Selecting three of his best marksmen and most experienced Indian fighters, among them one John Floyd, Boone crept upon the encampment, inch by inch, until within striking distance, when, at a given signal, the four guns cracked and the entire party rushed the encampment. Floyd, recounting the affair, said:

"Mr. Boone and myself had a pretty fair shot, just as they began to move off. I am well convinced I shot one through; the one he shot dropped his gun, mine had none. The place was very thick with cane, and being so much elated on recovering the three little broken-hearted girls, prevented our making any further search. We sent them off without their moccasins and not one of them with so much as a knife or a tomahawk."

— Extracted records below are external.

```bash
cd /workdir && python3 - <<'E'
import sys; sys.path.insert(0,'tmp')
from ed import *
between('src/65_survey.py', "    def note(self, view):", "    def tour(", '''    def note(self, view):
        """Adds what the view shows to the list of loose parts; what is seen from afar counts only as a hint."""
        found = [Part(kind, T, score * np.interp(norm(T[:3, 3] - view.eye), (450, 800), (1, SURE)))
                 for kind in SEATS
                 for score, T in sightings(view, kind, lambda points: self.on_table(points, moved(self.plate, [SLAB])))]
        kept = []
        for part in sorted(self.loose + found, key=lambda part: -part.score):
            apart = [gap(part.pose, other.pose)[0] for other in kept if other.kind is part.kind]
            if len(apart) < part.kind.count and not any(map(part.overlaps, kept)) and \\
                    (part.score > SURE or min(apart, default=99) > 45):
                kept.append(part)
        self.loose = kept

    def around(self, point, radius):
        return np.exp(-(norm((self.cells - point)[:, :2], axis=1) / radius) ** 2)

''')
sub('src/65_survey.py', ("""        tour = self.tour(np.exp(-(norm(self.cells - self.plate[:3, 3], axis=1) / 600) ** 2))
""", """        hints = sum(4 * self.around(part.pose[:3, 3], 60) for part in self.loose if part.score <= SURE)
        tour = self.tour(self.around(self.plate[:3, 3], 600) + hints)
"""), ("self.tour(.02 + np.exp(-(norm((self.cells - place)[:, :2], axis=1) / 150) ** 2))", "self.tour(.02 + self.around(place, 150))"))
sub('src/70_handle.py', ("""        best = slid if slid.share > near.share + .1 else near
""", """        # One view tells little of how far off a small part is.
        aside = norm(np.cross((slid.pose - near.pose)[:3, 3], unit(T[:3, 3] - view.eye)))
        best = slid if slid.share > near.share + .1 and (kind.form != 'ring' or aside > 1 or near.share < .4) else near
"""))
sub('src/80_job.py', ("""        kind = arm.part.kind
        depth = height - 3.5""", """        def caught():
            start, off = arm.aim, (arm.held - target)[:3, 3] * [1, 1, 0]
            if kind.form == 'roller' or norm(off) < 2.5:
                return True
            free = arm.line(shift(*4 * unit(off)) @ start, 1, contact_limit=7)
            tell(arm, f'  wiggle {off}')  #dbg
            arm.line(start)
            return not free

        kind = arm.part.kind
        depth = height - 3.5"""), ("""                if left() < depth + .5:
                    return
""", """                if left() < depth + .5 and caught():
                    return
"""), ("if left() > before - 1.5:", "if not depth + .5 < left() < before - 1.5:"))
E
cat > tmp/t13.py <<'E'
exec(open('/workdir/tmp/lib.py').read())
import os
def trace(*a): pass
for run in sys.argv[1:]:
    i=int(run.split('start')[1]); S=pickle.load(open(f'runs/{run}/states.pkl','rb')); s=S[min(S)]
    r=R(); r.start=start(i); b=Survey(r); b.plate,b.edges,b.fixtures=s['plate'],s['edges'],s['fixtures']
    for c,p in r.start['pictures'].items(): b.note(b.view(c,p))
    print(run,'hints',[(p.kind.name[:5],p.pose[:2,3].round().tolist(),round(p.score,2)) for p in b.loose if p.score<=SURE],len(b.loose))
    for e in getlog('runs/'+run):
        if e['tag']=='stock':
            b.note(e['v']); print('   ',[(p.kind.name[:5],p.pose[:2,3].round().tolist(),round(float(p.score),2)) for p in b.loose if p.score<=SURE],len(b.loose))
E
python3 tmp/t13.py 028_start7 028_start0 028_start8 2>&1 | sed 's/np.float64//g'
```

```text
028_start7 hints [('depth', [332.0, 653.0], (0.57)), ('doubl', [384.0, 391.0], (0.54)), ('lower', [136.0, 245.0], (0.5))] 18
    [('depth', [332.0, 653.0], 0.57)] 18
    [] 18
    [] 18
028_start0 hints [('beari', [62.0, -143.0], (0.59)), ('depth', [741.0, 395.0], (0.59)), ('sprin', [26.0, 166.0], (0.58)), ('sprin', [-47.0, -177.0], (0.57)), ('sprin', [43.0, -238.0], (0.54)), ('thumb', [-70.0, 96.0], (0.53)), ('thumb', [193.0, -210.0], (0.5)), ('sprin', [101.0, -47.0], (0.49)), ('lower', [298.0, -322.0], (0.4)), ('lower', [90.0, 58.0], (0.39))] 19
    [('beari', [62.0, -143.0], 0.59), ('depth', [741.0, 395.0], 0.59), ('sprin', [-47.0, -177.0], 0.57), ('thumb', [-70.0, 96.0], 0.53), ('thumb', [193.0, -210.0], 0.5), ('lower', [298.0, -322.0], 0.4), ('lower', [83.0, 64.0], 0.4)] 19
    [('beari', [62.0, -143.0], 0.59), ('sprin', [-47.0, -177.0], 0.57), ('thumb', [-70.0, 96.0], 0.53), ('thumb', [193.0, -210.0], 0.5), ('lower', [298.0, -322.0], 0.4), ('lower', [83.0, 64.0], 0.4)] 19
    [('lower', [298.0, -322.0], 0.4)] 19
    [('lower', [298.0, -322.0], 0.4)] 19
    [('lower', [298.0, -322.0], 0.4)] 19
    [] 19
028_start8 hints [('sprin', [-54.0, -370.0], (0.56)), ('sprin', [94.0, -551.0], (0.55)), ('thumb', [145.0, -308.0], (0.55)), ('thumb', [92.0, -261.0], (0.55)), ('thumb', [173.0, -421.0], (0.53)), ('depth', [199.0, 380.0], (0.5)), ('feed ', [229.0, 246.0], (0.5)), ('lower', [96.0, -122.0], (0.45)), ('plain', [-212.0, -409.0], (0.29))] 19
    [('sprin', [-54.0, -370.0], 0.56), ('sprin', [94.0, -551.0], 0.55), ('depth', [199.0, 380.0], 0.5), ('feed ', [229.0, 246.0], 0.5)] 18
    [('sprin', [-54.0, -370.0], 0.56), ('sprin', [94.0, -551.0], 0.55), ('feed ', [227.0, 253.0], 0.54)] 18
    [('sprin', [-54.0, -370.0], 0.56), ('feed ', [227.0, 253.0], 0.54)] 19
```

Three weeks later following an historic sequel to the foregoing adventure, when Betsy Callaway married her rescuer, Samuel Henderson, theirs being the first wedding in Kentucky; Squire Boone, Daniel's younger brother, performing the wedding ceremony in his capacity of Baptist elder. Later, Frances Callaway married John Holder, and Jemima Boone married Flanders Callaway, two of the young backwoodsmen who had helped rescue them. At the wedding of "Miss Betsy" there was "dancing to fiddle music by the light of tallow dips, and a treat of home- grown watermelons of which the whole station was proud." Fanny, the first child born of the Henderson marriage (May 29, 1777), was the first white child of parents married in Kentucky.

And even as the pioneer Boones and Callaways danced to the fiddle music at Miss Betsy's wedding, the fires of warfare smoldered on the Kentucky frontier; British agents were everywhere, inciting the Shawnees and Cherokees to deeds of violence upon the whites. The Revolutionary war was in progress; beyond the mountain ranges, in old Philadelphia, the Liberty Bell had rung.

Thus to the Pike county descendants of the Boones and Callaways, comes a glimpse of the romance and the peril that surrounded their ancestors on the Kentucky frontier. Amid the scenes herein described, Dinah Boone lived as a girl; amid similar scenes her children were cradled.